— Мы в Мемфисе платим четыре с половиной, — самодовольно сообщил Гершел, словно это он, а не его мать, выписывал чеки.
— И с чего это старый скряга Сет расщедрился ради домработницы? — задумчиво произнесла Рамона, понимая, что никто из присутствующих не может ответить на этот вопрос.
— Пусть еще немного понаслаждается, — усмехнулся Гершел. — Дни ее в этом доме сочтены.
— Значит, мы ее увольняем? — спросила Рамона.
— Немедленно. У нас нет выбора. Ты что, хочешь продолжать транжирить уйму денег? Слушай, сестренка, план такой: проводим похороны, велим Летти все здесь прибрать, затем отпускаем ее на все четыре стороны и запираем дом. На следующей неделе выставим его на продажу и будем надеяться на лучшее. А ей ни к чему болтаться здесь за пять долларов в час.
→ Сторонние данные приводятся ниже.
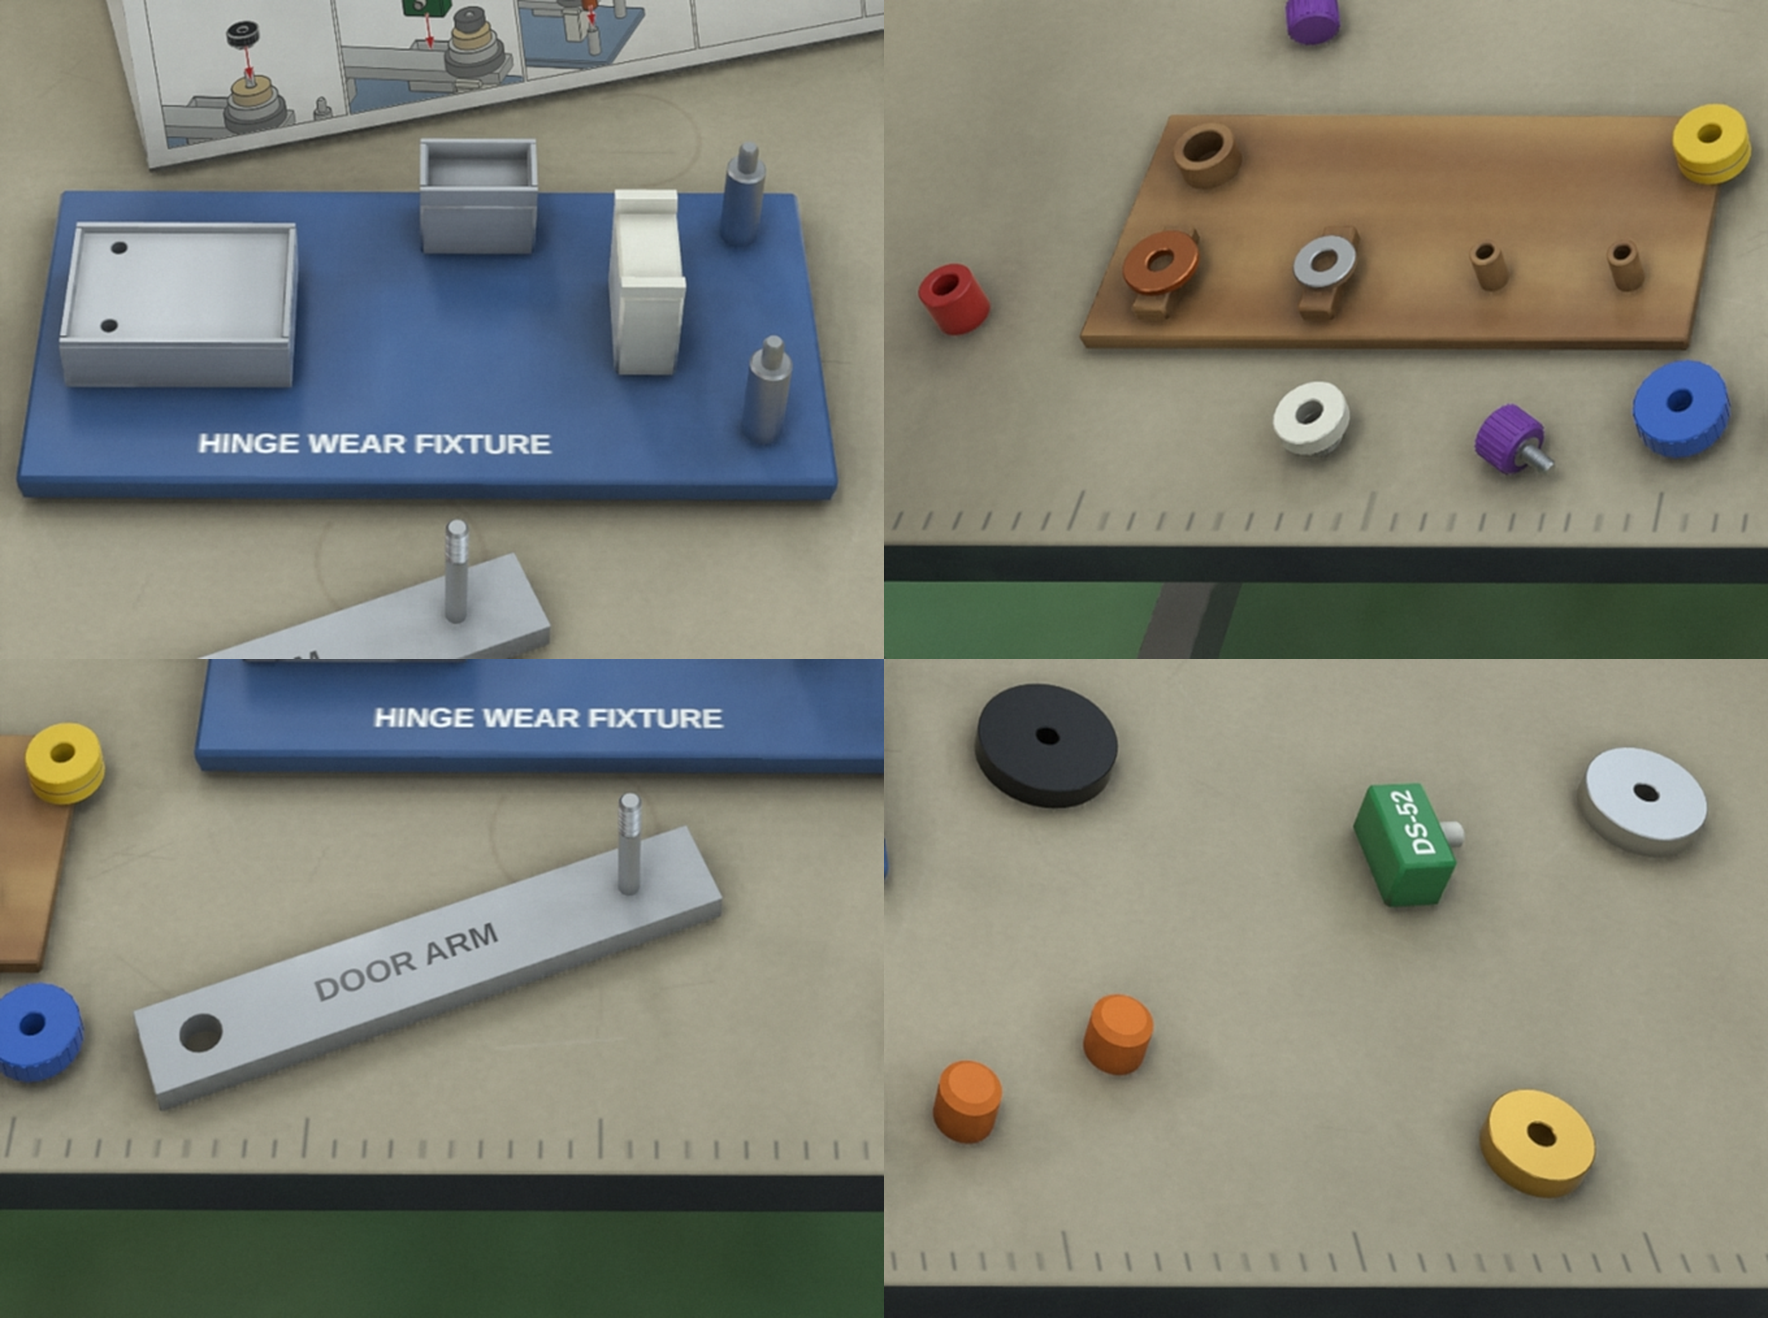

Летти в своем укрытии понурилась.
— Может, не стоит спешить, — вежливо возразил Йен. — В положенное время — надеюсь, скоро — мы увидим завещание. Там будет сказано, кого Сет назначил своим душеприказчиком. Может, одного из вас. Обычно это бывает вдова или один из детей. И душеприказчик распорядится наследством в соответствии с волей покойного, выраженной в завещании.
— Все это мне известно, — заявил Гершел, хотя на самом деле это было не так.
Поскольку Йену приходилось чуть ли не каждый день общаться с адвокатами, он считал себя кем-то вроде семейного юрисконсульта. И это служило еще одной причиной неприязни к нему Гершела.
— Не могу поверить, что он мертв, — Рамона постаралась выдавить слезу.
Взглянув на нее, Гершел испытал острое желание влепить ей пощечину. Рамона приезжала в округ Форд только раз в год, обычно одна, потому что Йен терпеть не мог это место, а Сет терпеть не мог Йена. Она выезжала из Джексона в девять утра, заранее договорившись позавтракать с Сетом в придорожном ресторанчике, всегда в одном и том же, в десяти милях к северу от Клэнтона, затем ехала вслед за ним до дома, где к двум часам ей все уже так надоедало, что в четыре она отправлялась в обратный путь. Двое ее детей, ученики средних классов школы (частной), много лет не видели деда. Разумеется, Гершел был ничуть не ближе с отцом, но он по крайней мере не проливал крокодиловых слез и не притворялся, будто горюет по старику.
Громкий стук в кухонную дверь заставил их встрепенуться. Это прибыли два помощника шерифа, оба в форме. Гершел открыл дверь и пригласил их войти. Остановившись возле холодильника, они неловко представились, потом сняли шляпы и обменялись рукопожатиями с мужчинами.
— Простите за беспокойство, — произнес Маршалл Празер, — но нас с мистером Луни прислал шериф Уоллс, который просил передать вам свои глубочайшие соболезнования. Мы пригнали обратно машину мистера Хаббарда.
Он вручил Гершелу ключи, тот поблагодарил. Другой помощник шерифа, Луни, достал из кармана конверт.
— А это то, что мистер Хаббард оставил на этом самом кухонном столе. Мы нашли это вчера, после того как обнаружили самого мистера Хаббарда. Шериф Уоллс снял копии, но считает, что оригиналами должна распоряжаться семья. — Он протянул конверт Рамоне, которая снова начала хлюпать носом.
Представителей шерифа поблагодарили, и после нового раунда неловких рукопожатий и кивков они удалились. Открыв конверт, Рамона достала два листка бумаги. На первом была записка Кэлвину, в которой Сет сообщал, что его смерть — это самоубийство. Второй текст был адресован его детям и всем, кого это касается. В нем говорилось:
РАСПОРЯЖЕНИЯ О ЗАУПОКОЙНОЙ СЛУЖБЕ
Я хочу, чтобы скромную заупокойную службу в Ирландской церкви Христианского пути провел 4 октября в 4 часа дня преподобный Дон Макэлвейн. Я бы хотел, чтобы миссис Нора Бейнс исполнила «Простой старый крест». Никаких хвалебных речей. Впрочем, вряд ли кому-нибудь пришло бы в голову их произносить. Только преподобный Макэлвейн может сказать все, что сочтет нужным. На всю церемонию — максимум полчаса.
Если кто-нибудь из чернокожих захочет присутствовать на моих похоронах, им это должно быть разрешено. Если они не получат такого разрешения, я запрещаю вообще проводить какую бы то ни было службу — просто закопайте меня в землю.
Мой гроб пусть несут: Харви Мосс, Дуэйн Томас, Стив Холланд, Билли Бауелз, Майк Миллз и Уолтер Робинсон.